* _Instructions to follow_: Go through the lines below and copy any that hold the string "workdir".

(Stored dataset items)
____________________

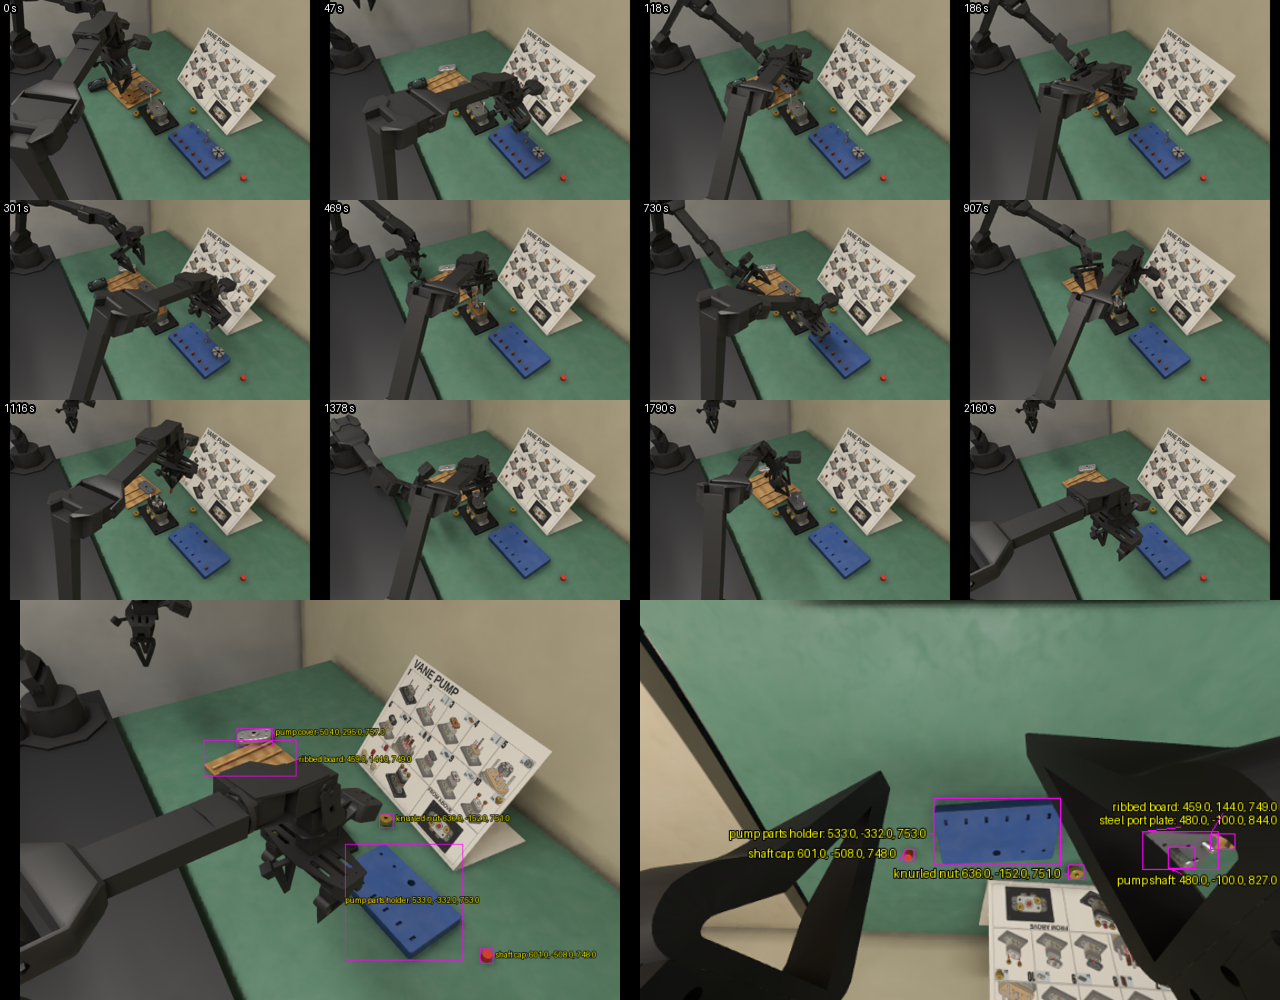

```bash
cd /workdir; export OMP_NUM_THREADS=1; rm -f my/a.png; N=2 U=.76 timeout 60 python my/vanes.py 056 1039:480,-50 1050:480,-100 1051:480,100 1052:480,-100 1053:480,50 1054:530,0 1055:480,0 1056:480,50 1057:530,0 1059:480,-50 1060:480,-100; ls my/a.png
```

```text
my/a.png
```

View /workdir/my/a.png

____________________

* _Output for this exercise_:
cd /workdir; export OMP_NUM_THREADS=1; rm -f my/a.png; N=2 U=.76 timeout 60 python my/vanes.py 056 1039:480,-50 1050:480,-100 1051:480,100 1052:480,-100 1053:480,50 1054:530,0 1055:480,0 1056:480,50 1057:530,0 1059:480,-50 1060:480,-100; ls my/a.png
View /workdir/my/a.png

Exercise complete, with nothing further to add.